Carrying out activities such as the sale or purchase of virtual currencies that do not include an element of option, a future sale or purchase or derivatives (spot transactions) should not lead to being considered a trading platform, and such activities would be subject to the Financial Services Law and not the Securities Law. A platform that enables transactions between users without any clearing of monies or virtual currencies should not be considered an exchange or a clearing house, and should not be required to be licensed as such.

iv Applicability of the Investment Advice Law

Virtual currencies are not regulated under the Investment Advice Law. Regulators should address this issue, and allow for the licensing of advisers who can provide supervised services to the public with respect to virtual currencies, which shall be subject to a duty of care and fiduciary duties.

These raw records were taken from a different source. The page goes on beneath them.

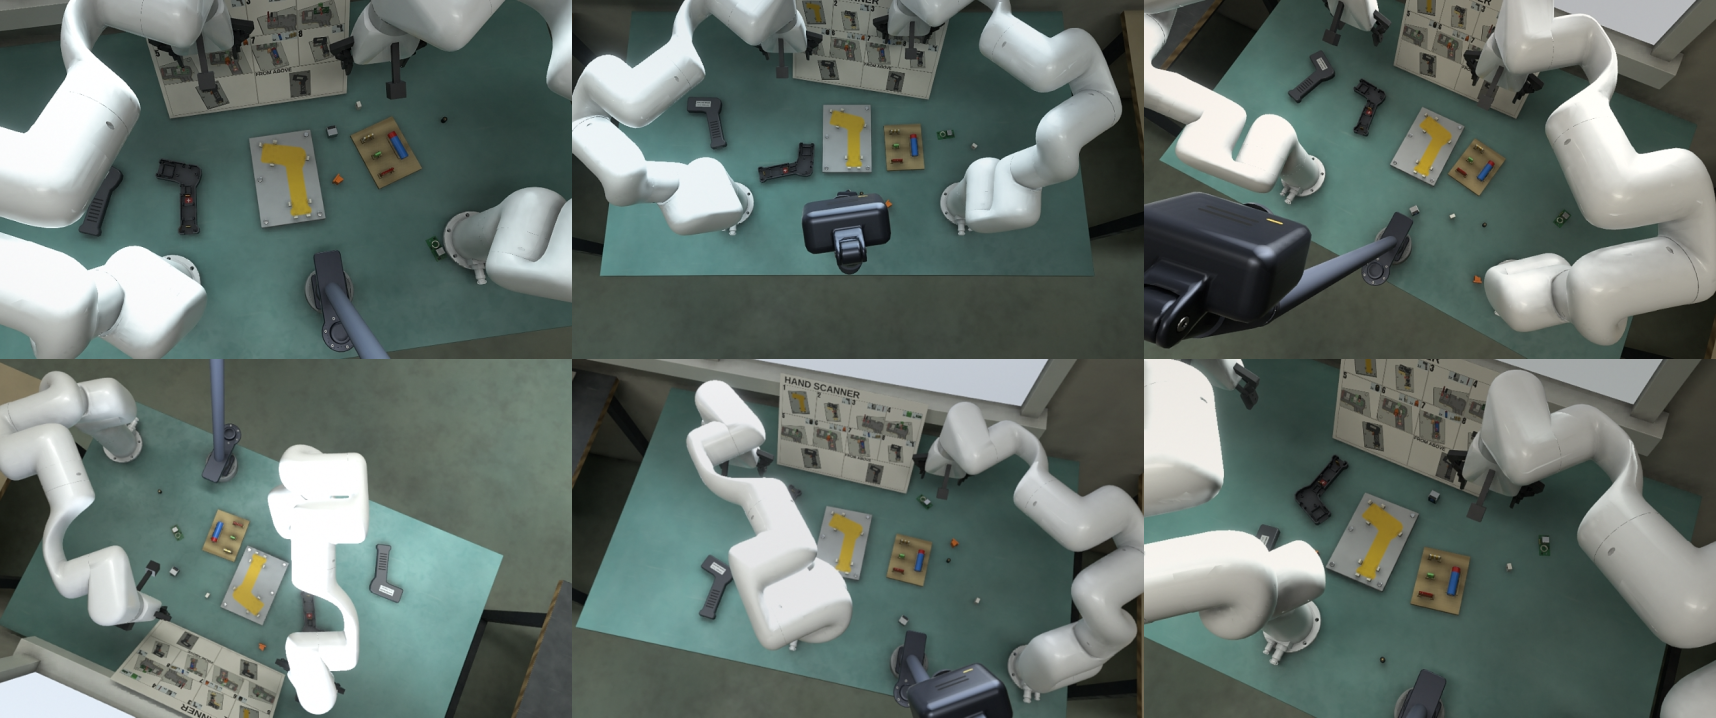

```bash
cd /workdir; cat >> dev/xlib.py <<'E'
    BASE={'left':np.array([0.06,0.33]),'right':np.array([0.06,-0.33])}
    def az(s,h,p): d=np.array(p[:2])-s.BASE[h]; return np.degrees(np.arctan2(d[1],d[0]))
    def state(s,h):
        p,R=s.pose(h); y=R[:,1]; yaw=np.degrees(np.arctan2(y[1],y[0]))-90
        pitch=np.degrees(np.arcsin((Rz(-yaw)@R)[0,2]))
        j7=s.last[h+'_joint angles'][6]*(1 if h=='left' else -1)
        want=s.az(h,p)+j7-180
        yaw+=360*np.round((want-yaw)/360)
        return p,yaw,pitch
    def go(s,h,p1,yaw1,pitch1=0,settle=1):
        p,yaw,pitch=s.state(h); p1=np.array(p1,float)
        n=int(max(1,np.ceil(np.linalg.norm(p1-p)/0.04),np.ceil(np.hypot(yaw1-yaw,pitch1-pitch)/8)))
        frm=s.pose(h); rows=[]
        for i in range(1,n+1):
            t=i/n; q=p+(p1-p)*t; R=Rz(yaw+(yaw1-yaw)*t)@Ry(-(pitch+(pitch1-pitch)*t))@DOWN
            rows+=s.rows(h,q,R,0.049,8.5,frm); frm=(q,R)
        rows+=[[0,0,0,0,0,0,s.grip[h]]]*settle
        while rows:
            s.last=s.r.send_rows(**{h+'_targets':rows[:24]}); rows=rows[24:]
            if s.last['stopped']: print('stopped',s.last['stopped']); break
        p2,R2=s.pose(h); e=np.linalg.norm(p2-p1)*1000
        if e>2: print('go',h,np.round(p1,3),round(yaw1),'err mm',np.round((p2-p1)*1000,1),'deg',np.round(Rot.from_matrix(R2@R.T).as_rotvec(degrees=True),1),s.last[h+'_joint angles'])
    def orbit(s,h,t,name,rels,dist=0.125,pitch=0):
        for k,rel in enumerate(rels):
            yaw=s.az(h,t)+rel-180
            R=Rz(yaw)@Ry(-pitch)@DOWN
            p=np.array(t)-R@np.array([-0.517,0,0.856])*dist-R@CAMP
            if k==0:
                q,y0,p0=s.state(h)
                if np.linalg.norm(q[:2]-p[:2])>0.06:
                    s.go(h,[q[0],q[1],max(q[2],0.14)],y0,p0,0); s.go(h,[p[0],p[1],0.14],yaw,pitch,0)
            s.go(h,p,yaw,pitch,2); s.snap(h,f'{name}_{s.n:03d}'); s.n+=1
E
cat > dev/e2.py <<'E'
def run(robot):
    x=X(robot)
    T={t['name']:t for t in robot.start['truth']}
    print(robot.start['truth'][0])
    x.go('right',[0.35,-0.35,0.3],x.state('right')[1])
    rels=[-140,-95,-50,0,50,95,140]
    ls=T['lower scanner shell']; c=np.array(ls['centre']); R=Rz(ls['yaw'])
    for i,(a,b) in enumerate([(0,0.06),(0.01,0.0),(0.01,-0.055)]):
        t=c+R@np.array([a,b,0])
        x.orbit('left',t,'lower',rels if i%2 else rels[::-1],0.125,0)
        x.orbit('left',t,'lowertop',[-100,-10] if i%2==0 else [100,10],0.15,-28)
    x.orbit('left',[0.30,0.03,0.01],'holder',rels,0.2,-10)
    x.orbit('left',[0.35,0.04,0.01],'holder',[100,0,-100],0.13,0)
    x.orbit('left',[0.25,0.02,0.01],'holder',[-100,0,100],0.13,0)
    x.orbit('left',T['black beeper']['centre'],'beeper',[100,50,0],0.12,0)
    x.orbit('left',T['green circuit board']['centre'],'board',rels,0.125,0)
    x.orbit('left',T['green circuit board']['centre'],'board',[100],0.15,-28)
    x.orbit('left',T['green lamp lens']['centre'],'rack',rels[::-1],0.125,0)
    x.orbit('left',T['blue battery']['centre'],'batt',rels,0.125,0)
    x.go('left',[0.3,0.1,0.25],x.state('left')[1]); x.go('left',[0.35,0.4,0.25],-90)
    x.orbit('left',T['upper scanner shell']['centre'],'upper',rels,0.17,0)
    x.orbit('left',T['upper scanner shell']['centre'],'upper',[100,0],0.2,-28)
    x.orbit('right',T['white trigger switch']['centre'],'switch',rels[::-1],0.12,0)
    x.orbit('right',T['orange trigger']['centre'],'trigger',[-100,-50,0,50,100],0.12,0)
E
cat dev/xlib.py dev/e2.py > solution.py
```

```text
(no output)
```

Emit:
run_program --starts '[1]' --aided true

v Trading platforms in Israel

Israeli regulators should adopt a fast track to allow the licensing of trading platforms and enable them to operate in Israel. Such regulation should not be limited to utility tokens, but should allow for the trading of security tokens as well.

vi Regulation the holding of virtual currencies in trust

The Financial Services Law exempts certain service providers from licensing obligations; therefore, the holding of electronic wallets by such exempt service providers should be addressed by the regulators in order to allow such service providers, who are subject to AML obligations, to provide trust services for virtual currencies.


Footnotes

1 Adrian Daniels, Eran Lempert and Yuval Shalheveth are partners, Roy Keidar is special counsel and Dafna Raz is an advocate at Yigal Arnon & Co.

2 US Howey v. Securities and Exchange Commission, 66 S. Ct 1100 (1947).

3 Appeal of Administrative Petition 7313/14 Israel Scurity Authority v. Kvutzat Kedem Chizuk V'Chidush Mivnim Ltd.

5 Originated Motion (District Court, Tel Aviv) 1992-06-15 Bits of Gold Ltd v. Bank Leumi LeIsrael Ltd, paragraph 37.

6 Ibid., paragraph 39.

7 Remarks by Bank of Israel Deputy Governor Dr Nadine Baudot-Trajtenberg at the Knesset Finance Committee meeting on activity and use of virtual currencies. 8 January 2018: http://www.boi.org.il/en/NewsAndPublications/PressReleases/Pages/8-1-18-DeputyGove.aspx.

8 Income Tax Ordinance – 1961.

9 Value Added Tax Law – 1975.

10 Section 24 of the VAT Law.

11 Encouragement of Capital Investments Law 1959.